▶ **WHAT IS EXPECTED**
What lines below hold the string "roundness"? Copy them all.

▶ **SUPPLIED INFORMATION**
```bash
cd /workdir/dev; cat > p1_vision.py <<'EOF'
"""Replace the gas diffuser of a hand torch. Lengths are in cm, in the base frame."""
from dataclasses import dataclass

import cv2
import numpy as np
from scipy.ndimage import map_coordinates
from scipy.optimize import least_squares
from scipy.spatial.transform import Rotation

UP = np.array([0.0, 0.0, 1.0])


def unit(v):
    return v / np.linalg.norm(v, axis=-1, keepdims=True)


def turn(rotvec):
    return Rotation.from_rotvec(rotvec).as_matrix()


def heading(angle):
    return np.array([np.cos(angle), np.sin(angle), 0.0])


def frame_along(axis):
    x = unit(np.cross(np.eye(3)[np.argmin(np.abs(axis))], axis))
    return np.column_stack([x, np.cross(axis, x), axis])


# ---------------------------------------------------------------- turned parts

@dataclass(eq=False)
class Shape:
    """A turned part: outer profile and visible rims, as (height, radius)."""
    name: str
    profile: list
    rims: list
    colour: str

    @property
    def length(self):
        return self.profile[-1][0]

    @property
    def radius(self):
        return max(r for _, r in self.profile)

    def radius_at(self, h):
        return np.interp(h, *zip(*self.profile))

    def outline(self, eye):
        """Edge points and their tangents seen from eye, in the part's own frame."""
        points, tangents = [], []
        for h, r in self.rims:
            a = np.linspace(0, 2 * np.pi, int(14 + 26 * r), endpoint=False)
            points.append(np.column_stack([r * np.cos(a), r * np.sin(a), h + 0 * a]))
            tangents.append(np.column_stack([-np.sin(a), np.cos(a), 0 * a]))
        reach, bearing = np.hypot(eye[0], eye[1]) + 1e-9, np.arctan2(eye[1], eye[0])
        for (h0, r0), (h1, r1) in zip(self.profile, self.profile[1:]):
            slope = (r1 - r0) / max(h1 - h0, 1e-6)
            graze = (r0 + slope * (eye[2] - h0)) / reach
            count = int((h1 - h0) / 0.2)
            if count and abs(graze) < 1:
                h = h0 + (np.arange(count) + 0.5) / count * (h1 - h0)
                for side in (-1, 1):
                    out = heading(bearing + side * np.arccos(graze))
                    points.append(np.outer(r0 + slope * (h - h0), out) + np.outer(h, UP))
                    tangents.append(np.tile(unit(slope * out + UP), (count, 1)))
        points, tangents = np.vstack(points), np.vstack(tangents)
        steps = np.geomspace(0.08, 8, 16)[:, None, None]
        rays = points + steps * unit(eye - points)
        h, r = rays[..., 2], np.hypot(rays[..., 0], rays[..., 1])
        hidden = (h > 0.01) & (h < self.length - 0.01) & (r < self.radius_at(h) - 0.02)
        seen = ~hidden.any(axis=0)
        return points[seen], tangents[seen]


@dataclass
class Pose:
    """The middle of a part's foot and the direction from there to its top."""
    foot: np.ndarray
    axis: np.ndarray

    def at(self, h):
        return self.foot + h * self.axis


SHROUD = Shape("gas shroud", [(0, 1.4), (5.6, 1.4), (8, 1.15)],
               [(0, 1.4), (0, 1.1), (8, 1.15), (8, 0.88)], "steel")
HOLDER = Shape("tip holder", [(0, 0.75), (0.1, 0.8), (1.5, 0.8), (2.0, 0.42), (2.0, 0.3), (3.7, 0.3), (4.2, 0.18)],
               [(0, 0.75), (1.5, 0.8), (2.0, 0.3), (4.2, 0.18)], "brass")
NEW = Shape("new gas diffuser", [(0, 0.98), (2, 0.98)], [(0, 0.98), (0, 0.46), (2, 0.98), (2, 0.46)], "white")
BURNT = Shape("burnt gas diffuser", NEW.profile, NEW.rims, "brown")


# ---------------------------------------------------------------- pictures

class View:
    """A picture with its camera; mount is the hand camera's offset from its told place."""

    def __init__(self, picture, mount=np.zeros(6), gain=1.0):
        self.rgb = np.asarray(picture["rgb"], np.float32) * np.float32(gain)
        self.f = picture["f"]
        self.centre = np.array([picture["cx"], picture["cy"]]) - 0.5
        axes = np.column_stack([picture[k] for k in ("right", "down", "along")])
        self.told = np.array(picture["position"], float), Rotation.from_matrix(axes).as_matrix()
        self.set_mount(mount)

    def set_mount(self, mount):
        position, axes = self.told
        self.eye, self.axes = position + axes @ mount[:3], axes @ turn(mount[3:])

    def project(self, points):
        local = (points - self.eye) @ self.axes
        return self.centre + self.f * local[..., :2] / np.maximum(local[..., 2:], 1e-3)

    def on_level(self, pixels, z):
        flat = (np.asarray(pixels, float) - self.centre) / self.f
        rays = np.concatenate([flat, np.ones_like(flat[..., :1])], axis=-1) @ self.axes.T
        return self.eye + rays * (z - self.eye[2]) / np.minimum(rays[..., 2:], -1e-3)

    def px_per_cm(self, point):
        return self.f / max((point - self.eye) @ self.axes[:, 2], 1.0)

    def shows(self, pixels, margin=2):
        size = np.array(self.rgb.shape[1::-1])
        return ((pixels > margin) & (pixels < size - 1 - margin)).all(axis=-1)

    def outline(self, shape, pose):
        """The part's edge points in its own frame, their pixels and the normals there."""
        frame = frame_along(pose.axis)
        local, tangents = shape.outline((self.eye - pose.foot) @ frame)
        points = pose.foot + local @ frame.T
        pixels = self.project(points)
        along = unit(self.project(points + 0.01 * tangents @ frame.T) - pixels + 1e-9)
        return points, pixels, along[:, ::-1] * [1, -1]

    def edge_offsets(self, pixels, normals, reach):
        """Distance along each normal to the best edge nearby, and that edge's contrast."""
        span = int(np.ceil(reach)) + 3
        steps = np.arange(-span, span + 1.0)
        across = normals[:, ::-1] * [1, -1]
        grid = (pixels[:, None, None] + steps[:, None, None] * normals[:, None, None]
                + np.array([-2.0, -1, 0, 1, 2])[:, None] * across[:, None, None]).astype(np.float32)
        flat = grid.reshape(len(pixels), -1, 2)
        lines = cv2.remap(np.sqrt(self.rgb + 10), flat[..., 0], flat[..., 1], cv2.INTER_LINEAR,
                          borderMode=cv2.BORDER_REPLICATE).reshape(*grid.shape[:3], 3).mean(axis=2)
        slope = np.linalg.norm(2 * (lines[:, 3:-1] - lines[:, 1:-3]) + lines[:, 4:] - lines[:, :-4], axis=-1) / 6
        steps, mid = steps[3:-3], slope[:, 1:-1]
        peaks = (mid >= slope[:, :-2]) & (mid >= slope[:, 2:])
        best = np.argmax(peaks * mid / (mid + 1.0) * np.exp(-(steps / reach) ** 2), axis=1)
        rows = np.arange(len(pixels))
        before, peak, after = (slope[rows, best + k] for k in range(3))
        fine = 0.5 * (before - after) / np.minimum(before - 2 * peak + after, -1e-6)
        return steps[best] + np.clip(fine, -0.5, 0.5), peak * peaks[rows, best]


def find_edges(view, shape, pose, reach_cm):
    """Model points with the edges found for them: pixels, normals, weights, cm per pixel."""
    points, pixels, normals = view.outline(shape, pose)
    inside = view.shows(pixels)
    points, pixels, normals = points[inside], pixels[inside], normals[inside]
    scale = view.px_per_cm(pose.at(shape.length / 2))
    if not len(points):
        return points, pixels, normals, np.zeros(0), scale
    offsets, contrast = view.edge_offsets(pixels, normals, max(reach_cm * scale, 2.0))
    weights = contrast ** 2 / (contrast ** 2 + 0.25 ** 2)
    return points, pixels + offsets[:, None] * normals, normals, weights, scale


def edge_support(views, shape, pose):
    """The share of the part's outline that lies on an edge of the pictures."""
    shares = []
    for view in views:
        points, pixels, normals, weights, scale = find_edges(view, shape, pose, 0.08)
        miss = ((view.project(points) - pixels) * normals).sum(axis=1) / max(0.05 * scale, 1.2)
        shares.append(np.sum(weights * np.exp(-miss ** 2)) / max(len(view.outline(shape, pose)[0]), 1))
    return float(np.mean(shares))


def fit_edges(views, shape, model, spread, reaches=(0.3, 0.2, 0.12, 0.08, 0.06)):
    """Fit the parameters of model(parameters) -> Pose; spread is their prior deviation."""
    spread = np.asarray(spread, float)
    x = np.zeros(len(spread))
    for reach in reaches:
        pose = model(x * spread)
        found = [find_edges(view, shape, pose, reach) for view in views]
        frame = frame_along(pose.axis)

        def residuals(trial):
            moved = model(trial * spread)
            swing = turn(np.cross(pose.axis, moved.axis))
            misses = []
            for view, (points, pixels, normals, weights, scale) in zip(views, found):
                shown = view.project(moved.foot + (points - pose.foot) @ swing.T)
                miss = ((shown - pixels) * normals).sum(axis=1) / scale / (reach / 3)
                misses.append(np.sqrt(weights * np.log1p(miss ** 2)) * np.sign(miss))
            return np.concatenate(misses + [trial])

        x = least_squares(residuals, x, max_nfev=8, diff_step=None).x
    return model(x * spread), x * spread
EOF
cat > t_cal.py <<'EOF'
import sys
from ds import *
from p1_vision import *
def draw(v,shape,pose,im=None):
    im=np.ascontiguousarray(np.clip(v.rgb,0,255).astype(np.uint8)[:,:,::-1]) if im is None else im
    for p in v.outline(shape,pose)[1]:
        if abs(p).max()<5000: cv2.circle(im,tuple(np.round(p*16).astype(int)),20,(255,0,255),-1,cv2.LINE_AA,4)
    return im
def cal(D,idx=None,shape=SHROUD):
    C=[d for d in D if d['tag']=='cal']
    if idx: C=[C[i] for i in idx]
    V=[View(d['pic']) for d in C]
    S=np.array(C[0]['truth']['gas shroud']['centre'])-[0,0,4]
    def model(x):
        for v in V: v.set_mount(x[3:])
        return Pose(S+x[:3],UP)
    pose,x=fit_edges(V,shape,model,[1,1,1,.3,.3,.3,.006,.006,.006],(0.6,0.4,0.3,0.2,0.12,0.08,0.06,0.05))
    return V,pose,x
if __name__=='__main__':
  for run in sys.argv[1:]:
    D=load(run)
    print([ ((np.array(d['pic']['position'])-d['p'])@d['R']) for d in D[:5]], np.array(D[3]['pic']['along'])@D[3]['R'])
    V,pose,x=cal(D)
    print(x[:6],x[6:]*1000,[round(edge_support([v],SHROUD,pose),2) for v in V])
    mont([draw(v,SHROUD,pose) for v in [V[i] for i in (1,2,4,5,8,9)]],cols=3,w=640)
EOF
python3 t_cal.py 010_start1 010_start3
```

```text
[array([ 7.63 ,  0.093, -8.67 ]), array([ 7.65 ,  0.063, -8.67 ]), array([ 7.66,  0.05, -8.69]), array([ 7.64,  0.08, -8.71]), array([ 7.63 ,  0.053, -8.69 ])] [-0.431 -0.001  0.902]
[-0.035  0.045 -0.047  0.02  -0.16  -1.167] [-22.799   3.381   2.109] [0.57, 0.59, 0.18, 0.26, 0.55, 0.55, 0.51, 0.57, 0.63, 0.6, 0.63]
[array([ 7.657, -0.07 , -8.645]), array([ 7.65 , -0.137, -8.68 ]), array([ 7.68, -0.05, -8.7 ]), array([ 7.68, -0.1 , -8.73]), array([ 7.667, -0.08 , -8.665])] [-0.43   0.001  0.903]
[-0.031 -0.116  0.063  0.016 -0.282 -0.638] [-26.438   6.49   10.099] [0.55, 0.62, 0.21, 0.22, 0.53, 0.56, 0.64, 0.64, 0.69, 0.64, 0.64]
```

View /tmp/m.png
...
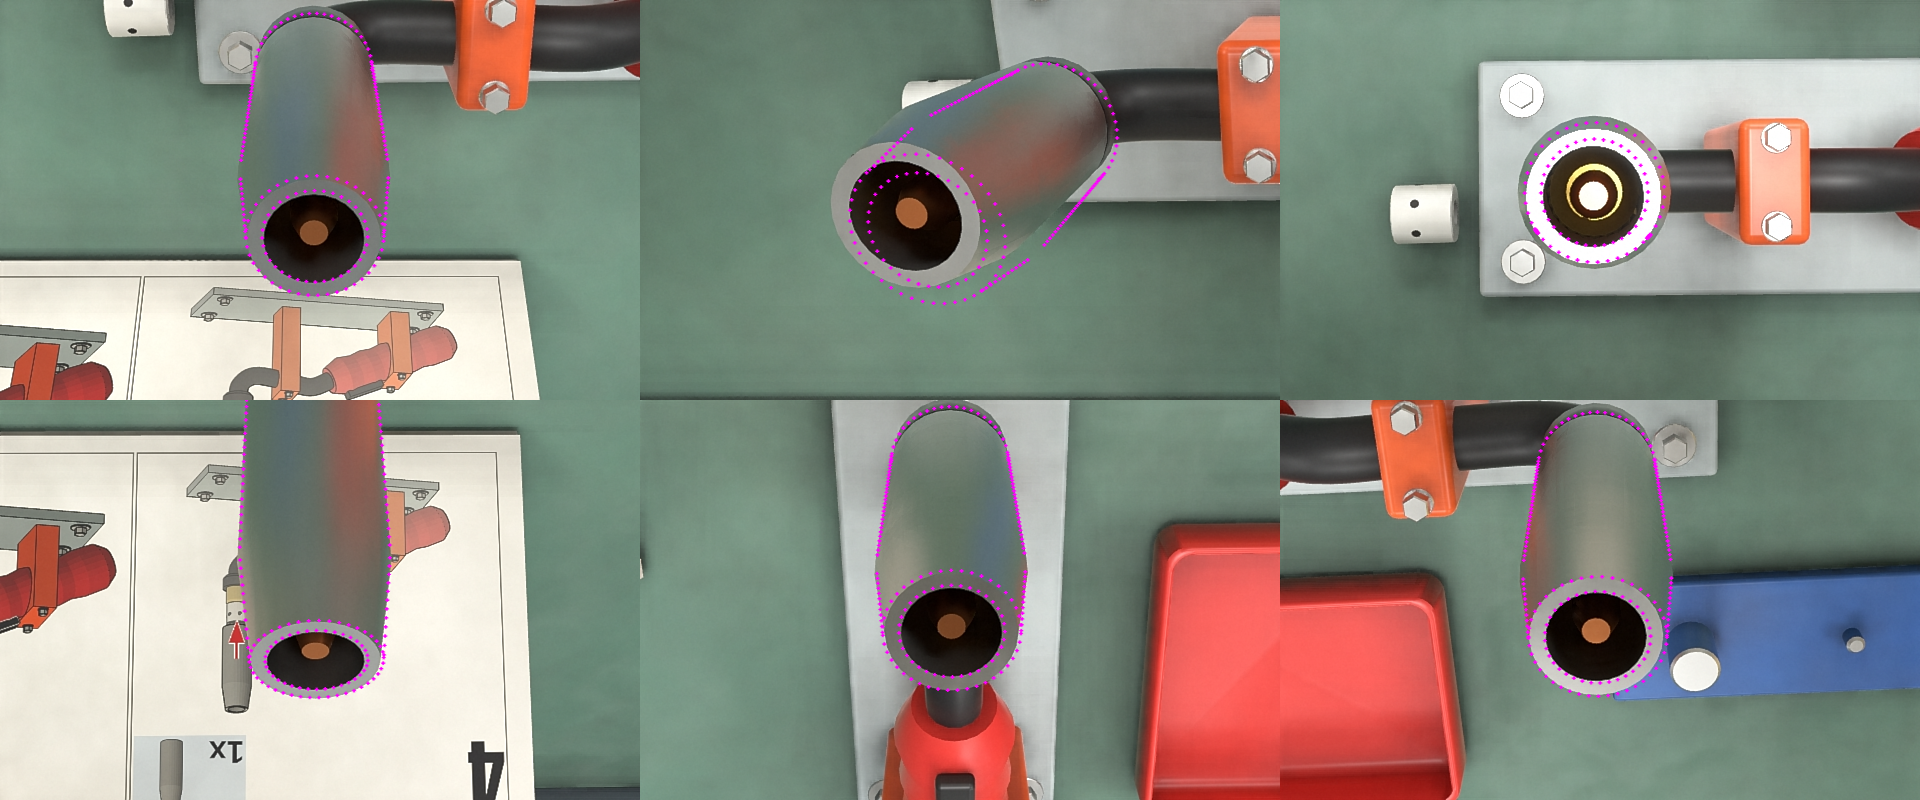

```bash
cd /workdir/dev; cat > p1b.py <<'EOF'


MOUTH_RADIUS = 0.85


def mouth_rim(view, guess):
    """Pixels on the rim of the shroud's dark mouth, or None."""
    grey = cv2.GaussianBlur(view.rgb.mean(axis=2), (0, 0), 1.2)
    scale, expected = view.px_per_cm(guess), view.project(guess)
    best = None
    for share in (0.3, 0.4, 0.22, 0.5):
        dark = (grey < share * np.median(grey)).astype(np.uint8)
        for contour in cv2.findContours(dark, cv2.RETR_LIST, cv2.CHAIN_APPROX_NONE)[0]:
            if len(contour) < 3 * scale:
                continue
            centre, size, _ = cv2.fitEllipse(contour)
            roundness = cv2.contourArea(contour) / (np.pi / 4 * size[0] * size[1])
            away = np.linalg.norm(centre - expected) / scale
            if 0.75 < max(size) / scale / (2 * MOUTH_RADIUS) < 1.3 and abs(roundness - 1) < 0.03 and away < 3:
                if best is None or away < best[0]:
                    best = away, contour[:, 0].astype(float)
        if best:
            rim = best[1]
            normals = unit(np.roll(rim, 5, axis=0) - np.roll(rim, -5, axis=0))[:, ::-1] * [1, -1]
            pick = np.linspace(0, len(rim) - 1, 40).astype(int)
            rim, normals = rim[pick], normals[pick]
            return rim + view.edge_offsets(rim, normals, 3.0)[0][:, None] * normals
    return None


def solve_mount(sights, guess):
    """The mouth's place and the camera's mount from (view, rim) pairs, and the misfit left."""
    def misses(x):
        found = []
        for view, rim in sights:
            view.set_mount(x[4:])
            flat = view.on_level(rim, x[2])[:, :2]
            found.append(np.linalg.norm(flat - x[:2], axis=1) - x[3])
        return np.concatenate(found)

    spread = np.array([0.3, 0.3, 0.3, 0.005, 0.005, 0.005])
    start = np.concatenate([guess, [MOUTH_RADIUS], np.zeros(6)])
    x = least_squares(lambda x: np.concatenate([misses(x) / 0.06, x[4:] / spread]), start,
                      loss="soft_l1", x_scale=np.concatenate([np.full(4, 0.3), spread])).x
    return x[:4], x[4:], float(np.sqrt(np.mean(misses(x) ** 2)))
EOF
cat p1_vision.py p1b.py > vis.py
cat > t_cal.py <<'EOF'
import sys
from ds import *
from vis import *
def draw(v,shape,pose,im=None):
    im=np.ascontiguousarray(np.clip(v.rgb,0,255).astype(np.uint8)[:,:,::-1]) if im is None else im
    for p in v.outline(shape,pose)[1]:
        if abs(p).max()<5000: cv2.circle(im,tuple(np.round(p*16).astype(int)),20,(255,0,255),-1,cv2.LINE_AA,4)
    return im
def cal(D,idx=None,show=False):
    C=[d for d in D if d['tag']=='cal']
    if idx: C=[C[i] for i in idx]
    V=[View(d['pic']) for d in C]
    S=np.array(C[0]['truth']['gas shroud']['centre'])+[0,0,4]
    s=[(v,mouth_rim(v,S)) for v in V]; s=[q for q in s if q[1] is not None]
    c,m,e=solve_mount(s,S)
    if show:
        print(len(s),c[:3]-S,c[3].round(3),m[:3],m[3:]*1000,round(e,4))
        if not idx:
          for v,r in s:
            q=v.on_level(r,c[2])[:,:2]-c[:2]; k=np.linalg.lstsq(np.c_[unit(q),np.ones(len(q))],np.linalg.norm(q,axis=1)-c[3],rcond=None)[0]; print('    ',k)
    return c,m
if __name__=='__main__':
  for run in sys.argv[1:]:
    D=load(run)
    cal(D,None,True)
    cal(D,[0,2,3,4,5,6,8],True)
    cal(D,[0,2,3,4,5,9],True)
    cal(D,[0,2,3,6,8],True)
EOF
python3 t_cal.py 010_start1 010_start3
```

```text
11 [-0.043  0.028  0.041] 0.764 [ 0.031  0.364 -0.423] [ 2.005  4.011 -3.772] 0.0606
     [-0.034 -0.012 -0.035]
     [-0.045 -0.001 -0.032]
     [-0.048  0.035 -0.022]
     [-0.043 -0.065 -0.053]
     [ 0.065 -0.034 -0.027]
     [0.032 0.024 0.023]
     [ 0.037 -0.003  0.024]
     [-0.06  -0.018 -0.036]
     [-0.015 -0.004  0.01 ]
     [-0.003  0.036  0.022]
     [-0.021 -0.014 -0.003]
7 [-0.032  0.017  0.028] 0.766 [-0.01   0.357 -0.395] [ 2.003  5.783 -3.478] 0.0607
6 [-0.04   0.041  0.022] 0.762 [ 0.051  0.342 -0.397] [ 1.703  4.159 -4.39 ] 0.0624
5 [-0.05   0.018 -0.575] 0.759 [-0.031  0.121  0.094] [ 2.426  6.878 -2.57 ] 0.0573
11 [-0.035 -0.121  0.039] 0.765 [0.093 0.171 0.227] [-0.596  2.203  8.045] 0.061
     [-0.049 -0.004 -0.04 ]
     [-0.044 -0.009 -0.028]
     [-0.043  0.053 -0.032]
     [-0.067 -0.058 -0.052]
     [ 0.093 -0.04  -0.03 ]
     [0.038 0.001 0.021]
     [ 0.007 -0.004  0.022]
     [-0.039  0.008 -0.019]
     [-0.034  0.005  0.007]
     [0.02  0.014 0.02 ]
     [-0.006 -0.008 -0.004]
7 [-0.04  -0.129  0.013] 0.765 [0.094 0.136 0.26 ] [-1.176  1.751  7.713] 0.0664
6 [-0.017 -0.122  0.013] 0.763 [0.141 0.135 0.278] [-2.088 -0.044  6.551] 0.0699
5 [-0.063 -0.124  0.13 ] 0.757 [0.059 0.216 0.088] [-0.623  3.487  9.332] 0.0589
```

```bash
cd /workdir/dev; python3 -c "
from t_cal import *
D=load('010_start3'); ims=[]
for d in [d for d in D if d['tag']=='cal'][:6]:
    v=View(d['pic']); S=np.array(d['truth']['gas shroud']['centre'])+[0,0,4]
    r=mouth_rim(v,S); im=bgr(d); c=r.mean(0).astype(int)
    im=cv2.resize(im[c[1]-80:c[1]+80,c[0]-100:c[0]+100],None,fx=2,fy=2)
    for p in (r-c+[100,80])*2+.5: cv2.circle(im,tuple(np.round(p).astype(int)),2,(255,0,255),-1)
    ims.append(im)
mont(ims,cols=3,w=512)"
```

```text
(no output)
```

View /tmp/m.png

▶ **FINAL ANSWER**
            roundness = cv2.contourArea(contour) / (np.pi / 4 * size[0] * size[1])
            if 0.75 < max(size) / scale / (2 * MOUTH_RADIUS) < 1.3 and abs(roundness - 1) < 0.03 and away < 3:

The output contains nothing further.